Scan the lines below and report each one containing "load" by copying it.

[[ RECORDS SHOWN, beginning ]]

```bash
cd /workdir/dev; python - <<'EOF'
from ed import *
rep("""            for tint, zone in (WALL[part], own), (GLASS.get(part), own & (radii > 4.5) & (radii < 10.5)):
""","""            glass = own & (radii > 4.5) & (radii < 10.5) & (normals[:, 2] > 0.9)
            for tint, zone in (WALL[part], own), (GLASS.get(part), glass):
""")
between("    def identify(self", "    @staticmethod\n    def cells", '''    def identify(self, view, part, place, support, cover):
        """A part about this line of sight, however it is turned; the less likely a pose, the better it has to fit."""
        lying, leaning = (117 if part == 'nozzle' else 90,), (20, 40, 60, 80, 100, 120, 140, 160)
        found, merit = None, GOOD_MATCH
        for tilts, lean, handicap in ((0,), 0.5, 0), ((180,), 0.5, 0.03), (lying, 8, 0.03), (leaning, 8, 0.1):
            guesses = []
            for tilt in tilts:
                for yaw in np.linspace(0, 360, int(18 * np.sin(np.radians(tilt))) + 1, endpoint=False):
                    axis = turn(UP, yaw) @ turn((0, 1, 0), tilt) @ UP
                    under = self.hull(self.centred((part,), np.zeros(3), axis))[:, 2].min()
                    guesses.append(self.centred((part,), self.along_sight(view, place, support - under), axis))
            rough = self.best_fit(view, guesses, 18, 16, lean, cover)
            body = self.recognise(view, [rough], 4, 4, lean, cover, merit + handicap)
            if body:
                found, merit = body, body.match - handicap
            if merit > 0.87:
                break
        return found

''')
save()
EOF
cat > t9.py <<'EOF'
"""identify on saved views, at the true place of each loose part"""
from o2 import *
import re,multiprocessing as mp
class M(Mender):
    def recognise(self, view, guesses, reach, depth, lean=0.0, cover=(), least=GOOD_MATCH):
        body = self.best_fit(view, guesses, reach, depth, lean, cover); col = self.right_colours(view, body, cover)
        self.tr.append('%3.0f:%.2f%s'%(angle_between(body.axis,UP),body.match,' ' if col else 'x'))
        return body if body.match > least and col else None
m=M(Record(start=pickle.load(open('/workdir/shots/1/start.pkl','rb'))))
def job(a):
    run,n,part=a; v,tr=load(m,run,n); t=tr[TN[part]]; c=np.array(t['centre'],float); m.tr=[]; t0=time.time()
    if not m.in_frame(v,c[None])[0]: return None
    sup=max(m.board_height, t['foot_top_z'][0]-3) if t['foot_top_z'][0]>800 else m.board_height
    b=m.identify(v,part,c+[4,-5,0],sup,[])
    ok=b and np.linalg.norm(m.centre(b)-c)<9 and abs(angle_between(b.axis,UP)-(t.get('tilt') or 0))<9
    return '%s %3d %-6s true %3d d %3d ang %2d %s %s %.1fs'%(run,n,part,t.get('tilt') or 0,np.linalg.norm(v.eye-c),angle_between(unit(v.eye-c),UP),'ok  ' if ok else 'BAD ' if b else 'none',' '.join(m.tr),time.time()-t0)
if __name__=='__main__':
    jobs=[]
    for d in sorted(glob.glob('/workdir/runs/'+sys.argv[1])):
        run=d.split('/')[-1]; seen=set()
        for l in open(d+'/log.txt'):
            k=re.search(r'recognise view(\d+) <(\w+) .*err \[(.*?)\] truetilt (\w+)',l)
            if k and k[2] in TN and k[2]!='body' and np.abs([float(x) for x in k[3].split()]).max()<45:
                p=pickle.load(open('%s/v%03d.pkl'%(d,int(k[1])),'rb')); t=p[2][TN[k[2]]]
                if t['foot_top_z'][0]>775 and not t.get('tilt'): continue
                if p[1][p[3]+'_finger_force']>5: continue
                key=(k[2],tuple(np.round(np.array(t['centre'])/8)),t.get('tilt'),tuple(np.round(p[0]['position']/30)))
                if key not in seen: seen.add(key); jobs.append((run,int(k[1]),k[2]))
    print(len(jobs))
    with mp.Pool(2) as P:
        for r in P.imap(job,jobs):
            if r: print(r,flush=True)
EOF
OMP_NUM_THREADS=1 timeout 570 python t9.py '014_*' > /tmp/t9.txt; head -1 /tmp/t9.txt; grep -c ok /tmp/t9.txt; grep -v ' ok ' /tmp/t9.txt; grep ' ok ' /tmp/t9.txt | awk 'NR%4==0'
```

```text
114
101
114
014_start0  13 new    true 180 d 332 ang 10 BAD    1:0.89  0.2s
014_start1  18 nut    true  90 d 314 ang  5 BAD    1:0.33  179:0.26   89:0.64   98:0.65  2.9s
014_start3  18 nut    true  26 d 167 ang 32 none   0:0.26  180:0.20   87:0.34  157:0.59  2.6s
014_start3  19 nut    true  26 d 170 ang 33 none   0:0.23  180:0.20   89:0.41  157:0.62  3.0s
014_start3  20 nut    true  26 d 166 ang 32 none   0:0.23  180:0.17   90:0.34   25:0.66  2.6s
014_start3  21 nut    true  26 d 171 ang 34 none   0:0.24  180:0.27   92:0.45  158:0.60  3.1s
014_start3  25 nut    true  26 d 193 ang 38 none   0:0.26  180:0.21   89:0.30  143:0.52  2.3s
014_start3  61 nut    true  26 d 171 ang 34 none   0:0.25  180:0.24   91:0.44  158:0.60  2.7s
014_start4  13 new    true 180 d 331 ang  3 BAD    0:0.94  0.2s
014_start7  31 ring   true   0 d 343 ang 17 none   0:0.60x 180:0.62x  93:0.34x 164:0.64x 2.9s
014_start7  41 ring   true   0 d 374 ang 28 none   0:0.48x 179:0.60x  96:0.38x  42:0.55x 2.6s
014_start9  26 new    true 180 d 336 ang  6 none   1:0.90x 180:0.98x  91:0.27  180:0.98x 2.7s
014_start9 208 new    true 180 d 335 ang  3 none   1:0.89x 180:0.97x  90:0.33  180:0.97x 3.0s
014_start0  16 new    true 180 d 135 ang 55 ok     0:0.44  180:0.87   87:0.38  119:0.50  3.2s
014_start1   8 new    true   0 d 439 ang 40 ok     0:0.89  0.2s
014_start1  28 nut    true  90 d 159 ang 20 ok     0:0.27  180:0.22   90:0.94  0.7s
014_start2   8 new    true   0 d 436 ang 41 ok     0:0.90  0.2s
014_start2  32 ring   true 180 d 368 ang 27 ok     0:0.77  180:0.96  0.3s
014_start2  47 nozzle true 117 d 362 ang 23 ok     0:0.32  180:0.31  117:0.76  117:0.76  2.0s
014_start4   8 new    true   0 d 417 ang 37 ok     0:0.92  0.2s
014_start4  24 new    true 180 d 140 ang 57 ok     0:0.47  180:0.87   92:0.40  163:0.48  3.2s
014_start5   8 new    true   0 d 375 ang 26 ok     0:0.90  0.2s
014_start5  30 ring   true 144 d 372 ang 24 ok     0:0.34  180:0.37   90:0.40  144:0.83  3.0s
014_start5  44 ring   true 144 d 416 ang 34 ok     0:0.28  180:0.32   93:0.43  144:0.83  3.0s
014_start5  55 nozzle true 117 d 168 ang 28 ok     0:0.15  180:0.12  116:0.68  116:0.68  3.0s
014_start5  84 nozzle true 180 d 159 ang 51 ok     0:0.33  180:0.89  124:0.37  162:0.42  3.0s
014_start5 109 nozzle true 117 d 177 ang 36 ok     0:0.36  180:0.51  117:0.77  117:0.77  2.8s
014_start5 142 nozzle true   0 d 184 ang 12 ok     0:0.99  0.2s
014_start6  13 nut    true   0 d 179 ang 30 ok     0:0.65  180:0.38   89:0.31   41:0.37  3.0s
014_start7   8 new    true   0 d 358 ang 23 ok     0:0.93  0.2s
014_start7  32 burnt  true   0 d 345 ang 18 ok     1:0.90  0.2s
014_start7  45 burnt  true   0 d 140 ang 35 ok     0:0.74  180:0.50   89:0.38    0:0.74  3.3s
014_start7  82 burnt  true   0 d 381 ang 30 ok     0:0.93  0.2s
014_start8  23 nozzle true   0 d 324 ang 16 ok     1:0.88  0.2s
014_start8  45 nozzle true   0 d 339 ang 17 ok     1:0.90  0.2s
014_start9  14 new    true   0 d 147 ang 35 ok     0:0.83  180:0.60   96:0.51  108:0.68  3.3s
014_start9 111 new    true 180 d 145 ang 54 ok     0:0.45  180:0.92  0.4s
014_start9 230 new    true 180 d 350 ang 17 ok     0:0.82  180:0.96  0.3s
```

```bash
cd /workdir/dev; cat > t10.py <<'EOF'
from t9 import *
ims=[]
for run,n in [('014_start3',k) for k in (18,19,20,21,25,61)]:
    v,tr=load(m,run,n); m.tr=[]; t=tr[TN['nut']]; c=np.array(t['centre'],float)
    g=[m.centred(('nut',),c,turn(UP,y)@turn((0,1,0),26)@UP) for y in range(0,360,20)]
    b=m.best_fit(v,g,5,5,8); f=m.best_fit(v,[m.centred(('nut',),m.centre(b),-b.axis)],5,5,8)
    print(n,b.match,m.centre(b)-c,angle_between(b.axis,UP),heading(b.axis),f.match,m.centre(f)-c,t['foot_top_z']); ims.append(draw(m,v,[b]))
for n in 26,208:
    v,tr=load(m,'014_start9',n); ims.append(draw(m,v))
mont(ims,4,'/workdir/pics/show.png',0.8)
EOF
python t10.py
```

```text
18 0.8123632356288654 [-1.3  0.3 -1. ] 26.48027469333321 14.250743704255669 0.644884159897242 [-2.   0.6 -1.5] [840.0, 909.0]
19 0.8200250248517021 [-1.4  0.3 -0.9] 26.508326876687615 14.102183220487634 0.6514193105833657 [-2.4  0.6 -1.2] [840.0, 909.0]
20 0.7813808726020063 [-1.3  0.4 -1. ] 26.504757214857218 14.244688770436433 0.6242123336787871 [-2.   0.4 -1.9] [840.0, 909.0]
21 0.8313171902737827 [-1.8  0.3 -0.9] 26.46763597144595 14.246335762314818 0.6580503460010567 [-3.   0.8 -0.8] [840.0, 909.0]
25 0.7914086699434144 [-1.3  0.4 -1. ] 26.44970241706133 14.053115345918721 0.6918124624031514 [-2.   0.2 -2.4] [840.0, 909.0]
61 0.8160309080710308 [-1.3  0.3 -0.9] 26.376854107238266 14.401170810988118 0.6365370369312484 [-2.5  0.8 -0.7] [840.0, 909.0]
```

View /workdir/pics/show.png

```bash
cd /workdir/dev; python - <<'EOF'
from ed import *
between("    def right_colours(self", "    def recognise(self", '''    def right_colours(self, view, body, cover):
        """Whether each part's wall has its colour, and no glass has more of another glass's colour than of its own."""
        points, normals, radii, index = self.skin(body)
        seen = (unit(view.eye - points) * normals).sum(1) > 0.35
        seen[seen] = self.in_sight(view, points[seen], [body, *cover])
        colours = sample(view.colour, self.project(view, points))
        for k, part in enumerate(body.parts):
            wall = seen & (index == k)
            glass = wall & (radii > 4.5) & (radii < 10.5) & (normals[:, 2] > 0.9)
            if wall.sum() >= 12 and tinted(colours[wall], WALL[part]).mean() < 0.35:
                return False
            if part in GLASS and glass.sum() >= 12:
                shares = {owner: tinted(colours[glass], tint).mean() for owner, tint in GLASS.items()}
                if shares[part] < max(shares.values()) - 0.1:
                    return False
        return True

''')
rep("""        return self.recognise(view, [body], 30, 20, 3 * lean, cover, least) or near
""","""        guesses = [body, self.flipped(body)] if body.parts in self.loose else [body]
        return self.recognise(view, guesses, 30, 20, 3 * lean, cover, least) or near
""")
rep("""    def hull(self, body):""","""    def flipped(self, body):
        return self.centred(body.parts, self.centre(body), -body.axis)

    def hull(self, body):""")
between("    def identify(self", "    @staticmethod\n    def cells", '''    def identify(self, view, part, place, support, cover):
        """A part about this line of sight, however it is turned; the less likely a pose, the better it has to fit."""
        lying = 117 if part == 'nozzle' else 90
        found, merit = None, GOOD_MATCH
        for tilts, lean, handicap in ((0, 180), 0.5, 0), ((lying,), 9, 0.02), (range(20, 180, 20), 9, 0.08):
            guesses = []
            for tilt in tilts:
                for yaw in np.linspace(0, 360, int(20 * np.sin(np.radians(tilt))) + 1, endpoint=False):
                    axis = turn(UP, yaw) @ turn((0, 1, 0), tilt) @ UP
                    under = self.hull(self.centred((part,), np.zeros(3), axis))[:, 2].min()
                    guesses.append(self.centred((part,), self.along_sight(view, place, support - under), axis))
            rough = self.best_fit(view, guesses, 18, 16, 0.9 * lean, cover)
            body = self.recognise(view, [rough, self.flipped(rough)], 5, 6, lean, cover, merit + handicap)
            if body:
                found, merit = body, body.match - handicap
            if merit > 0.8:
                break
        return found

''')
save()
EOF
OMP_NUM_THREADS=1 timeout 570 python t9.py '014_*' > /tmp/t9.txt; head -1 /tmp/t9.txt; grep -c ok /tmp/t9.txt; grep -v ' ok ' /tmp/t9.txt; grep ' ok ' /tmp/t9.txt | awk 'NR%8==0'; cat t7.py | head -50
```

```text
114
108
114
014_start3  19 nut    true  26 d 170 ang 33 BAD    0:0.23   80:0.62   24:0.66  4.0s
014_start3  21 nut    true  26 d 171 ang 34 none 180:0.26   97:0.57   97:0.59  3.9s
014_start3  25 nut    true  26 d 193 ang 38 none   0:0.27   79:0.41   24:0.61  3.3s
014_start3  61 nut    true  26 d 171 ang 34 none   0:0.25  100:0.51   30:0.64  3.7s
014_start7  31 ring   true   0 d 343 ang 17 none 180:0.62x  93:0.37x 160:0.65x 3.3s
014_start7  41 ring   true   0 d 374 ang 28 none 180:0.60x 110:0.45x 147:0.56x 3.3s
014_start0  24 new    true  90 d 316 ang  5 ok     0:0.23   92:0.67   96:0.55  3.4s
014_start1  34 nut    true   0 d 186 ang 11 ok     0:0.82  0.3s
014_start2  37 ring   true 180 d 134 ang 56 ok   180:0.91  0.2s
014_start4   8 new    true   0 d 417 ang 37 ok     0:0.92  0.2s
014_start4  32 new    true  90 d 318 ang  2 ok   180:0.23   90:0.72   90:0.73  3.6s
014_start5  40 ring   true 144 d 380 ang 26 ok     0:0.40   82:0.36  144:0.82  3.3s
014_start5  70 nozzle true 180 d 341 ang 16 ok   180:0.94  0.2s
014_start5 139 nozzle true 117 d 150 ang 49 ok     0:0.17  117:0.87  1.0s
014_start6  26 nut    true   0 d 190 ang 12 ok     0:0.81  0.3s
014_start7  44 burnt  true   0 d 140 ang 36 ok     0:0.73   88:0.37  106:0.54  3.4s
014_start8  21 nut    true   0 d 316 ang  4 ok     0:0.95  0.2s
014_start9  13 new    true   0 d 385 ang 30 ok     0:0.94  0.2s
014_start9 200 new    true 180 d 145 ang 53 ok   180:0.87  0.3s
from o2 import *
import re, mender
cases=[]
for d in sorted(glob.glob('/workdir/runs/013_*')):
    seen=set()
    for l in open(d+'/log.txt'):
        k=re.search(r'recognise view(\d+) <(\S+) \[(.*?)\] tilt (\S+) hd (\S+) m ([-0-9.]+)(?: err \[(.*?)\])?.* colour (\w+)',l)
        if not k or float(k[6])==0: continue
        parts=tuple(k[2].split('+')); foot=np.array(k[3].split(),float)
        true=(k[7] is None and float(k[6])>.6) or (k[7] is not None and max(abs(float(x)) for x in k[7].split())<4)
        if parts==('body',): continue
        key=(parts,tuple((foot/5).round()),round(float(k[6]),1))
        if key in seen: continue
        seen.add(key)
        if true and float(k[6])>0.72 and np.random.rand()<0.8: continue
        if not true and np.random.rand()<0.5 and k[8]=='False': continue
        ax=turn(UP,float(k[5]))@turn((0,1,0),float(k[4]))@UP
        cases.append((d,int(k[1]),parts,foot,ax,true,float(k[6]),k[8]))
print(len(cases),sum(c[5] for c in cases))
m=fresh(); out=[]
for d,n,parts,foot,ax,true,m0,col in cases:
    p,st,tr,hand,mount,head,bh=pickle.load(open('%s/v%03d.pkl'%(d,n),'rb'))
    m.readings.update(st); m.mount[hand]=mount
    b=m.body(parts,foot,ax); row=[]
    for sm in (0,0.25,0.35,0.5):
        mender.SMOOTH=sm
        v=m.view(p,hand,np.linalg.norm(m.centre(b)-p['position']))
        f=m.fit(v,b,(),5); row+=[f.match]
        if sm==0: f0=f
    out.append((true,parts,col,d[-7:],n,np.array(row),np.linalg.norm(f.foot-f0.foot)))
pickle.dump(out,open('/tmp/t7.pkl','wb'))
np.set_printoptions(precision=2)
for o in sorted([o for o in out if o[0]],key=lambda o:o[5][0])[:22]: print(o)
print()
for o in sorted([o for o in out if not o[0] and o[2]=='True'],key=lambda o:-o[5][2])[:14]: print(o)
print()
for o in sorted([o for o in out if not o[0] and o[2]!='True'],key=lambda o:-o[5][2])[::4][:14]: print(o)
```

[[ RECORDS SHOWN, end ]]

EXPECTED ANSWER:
m=M(Record(start=pickle.load(open('/workdir/shots/1/start.pkl','rb'))))
    run,n,part=a; v,tr=load(m,run,n); t=tr[TN[part]]; c=np.array(t['centre'],float); m.tr=[]; t0=time.time()
                p=pickle.load(open('%s/v%03d.pkl'%(d,int(k[1])),'rb')); t=p[2][TN[k[2]]]
    v,tr=load(m,run,n); m.tr=[]; t=tr[TN['nut']]; c=np.array(t['centre'],float)
    v,tr=load(m,'014_start9',n); ims.append(draw(m,v))
    p,st,tr,hand,mount,head,bh=pickle.load(open('%s/v%03d.pkl'%(d,n),'rb'))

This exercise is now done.